Tesla lived his entire adult life in New York City in a series of luxury hotels until the bills finally became due, but he would then just move on to another hotel without ever settling his old accounts. His fame allowed him to get away with this flagrant theft for years until his reputation for stiffing his creditors finally caught up with him and in old age, was found to be a destitute loner, barely scraping out a living, but Westinghouse Corporation, seeing the obvious bad PR surrounding Tesla’s pathetic existence, chose to pay all his bills to prevent him from being ridiculed in the tabloids as a has-been lunatic who nearly starved himself to death, a stark-raving fool living on the gilded streets of New York in the ‘20s. Tesla, a noted germophobe with an obsessive compulsive disorder, did things in threes like the fictional genius Sheldon Cooper on the Big Bang Theory TV series, and during Tesla’s whole life he would only stay in a hotel room that was divisible by the number three. He suffered more than one nervous breakdown and almost certainly had dementia before he died, but when Tesla still had his wits about him, way back before the turn of the Century, he had befriended Mark Twain, the man who coined the term the ‘Gilded Age,’ because apparently Tesla read Twain’s book The Adventures of Huckleberry Finn the first time he went off his rocker and supposedly reading the book saved his life.

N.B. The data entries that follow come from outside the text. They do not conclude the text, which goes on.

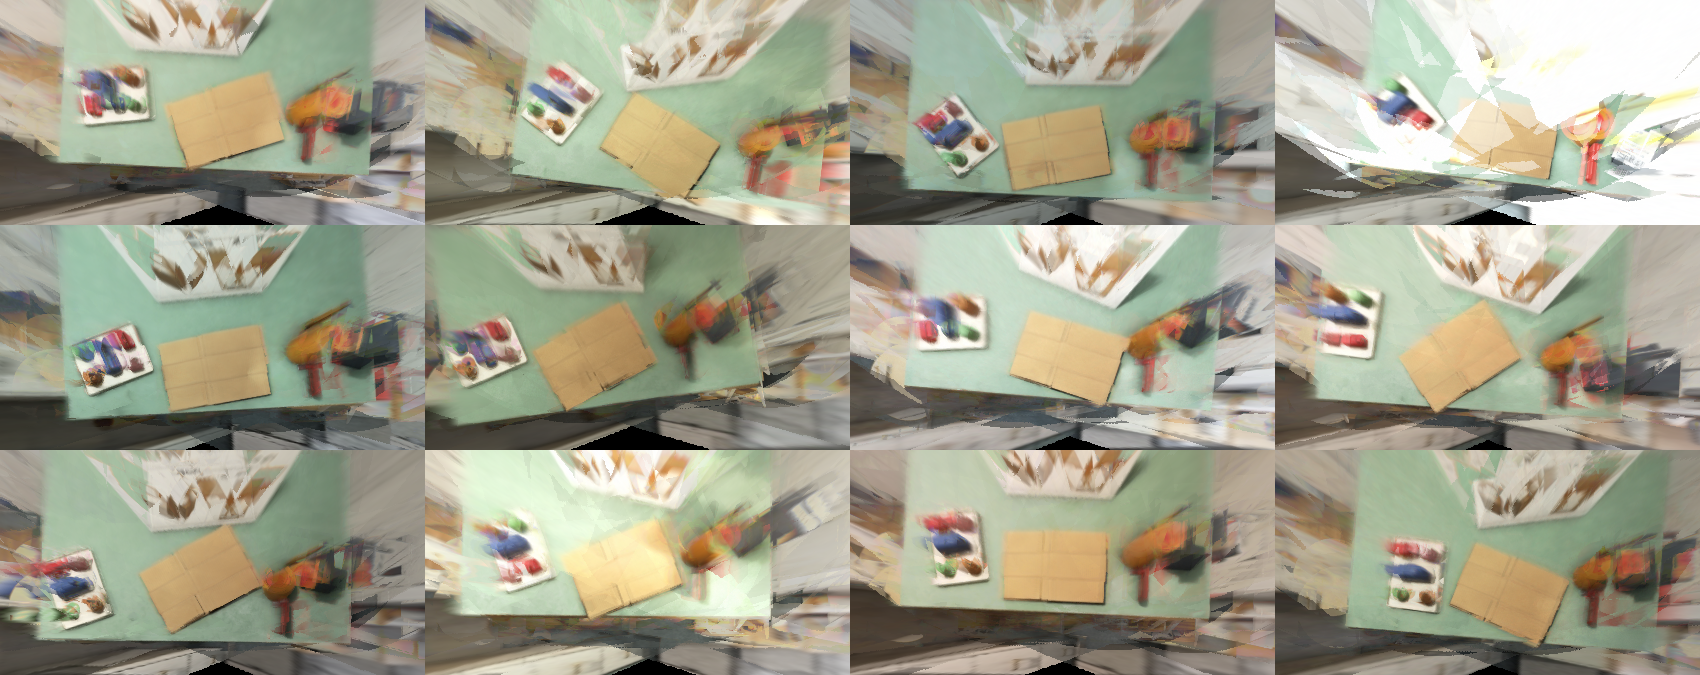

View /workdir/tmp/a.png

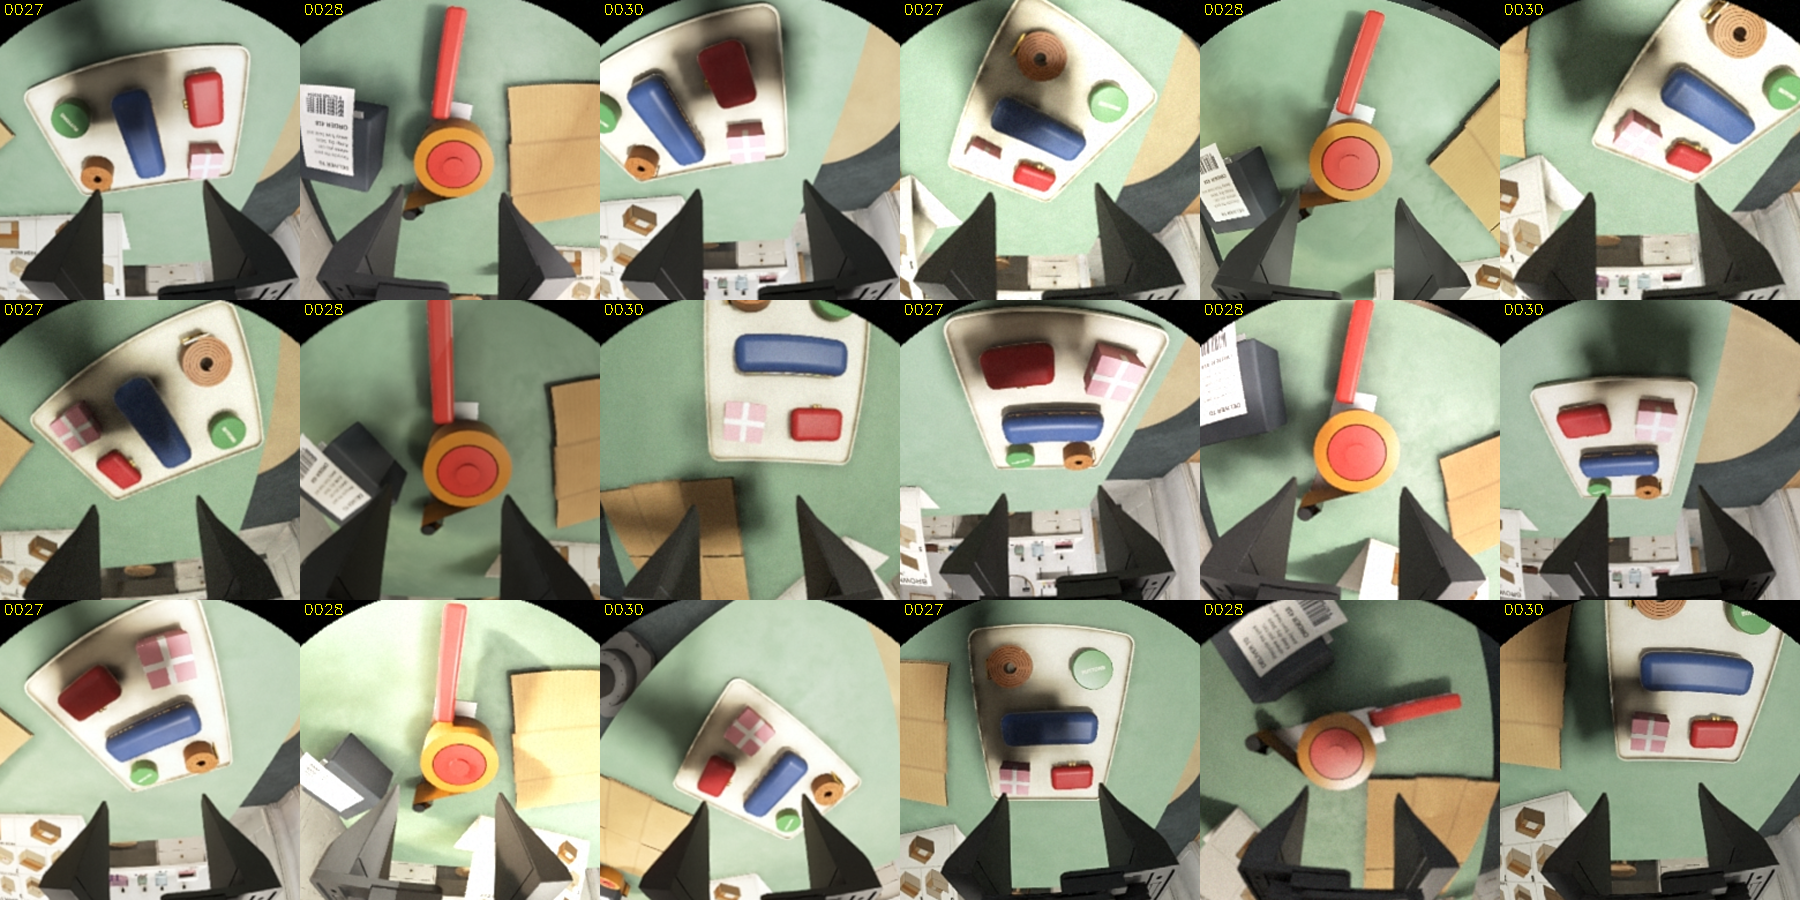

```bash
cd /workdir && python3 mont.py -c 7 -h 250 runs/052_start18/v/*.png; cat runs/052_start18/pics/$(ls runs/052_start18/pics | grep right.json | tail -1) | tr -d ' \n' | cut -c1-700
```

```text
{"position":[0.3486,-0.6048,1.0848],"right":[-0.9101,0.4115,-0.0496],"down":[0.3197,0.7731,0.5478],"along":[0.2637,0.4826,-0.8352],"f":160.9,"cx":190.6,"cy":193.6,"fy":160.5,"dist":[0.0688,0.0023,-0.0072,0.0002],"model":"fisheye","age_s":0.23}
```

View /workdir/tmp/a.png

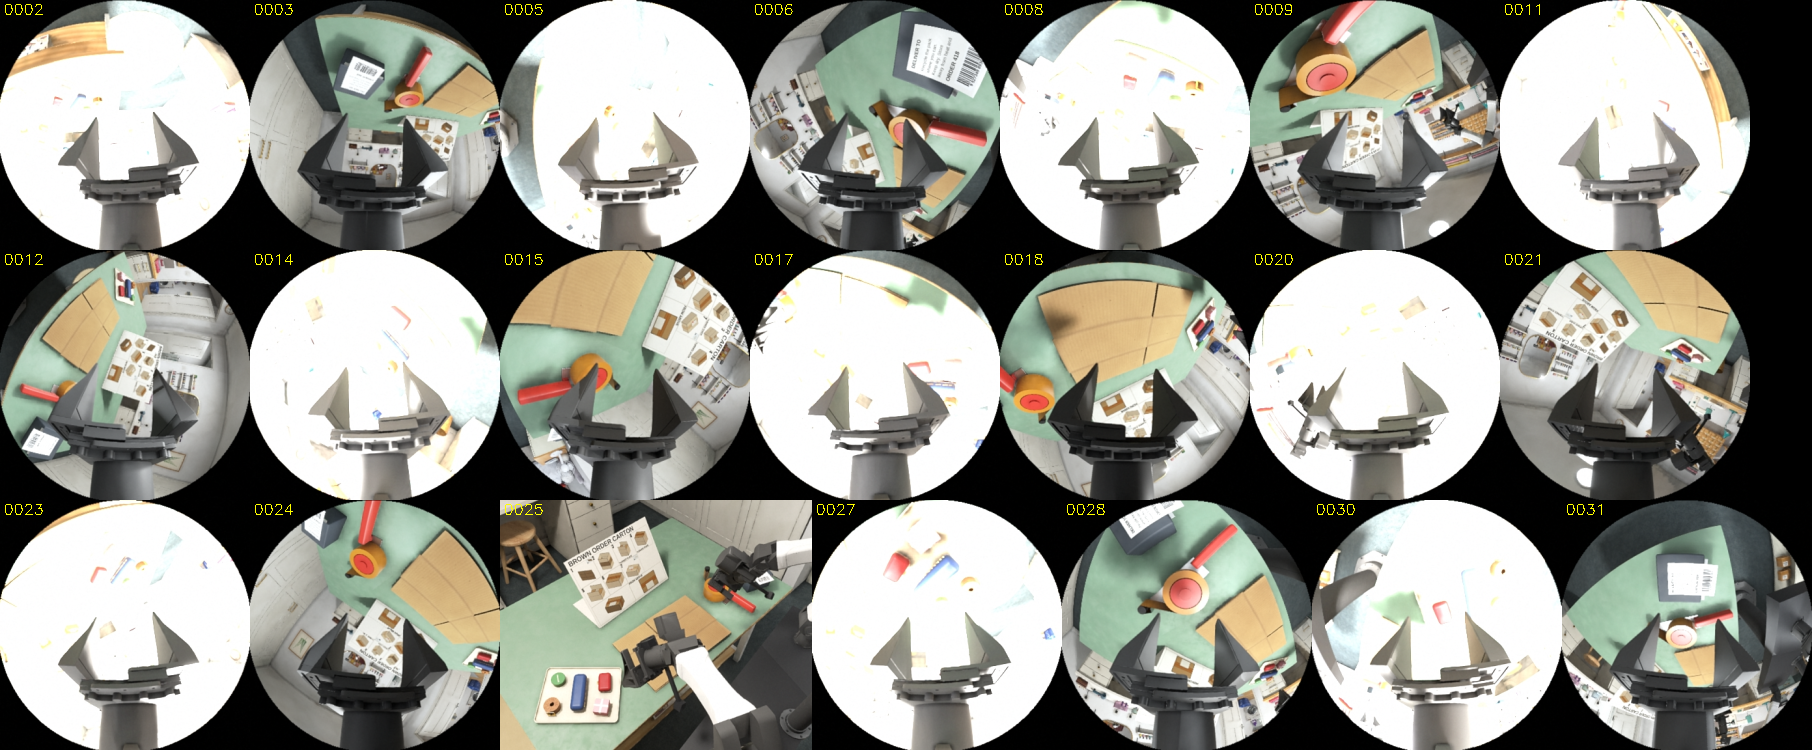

Or so the story goes, Twain bought his bs story apparently because the legendary writer wanted to invest in the burgeoning electricity business, and Twain was interested in making some money on Tesla’s invention after Tesla (correctly) warned him off DC power, however Twain lost big money anyway. It’s interesting to note that the American writing legend of our generation (and Tesla car owner) Stephen King recently Tweeted that Elon Musk reminded him of Twain’s Tom Sawyer story:

A tainted legacy tails both Ford and Tesla long after their lives were over and a good reputation, which runs forever, will always elude them. When Tesla still had a stellar reputation as a brilliant inventor and newly-minted American hero, he was asked to provide an attraction for the Westinghouse exhibit at the Chicago World’s Fair in 1893. After it was decided that Tesla’s alternating current that was used by Westinghouse would power the fair, as opposed to Edison’s more costly and bulky direct current offering of the General Electric Company, Tesla, playing off the fact that it was subtitled the ‘Columbian Exposition’ at the Fair in recognition of Christopher Columbus’ 400-year anniversary of the ‘discovery’ of America (talk about tainted reputations), Tesla then came upon an idea that was hatched by the famous story attributed to Columbus (which turned out to be a myth) about his ‘Columbus’ Egg’ story, in which Columbus challenged guests at a dinner party who were questioning his obvious genius to place an egg upright on a table as Columbus would then successfully demonstrate. When all the naysayers couldn’t pull it off, Columbus simply broke the egg a little on the bottom, flattening it enough to make the egg stand up. This story inspired Tesla to use an AC electric current to spin a metal egg so fast that it spun upright, thus demonstrating the power of his invention coupled with the apocryphal story of the famous, fake egg. The Tesla Egg of Columbus was unveiled as a popular fair attraction exactly 130 years ago this May and my question is, how shall we celebrate this auspicious occasion?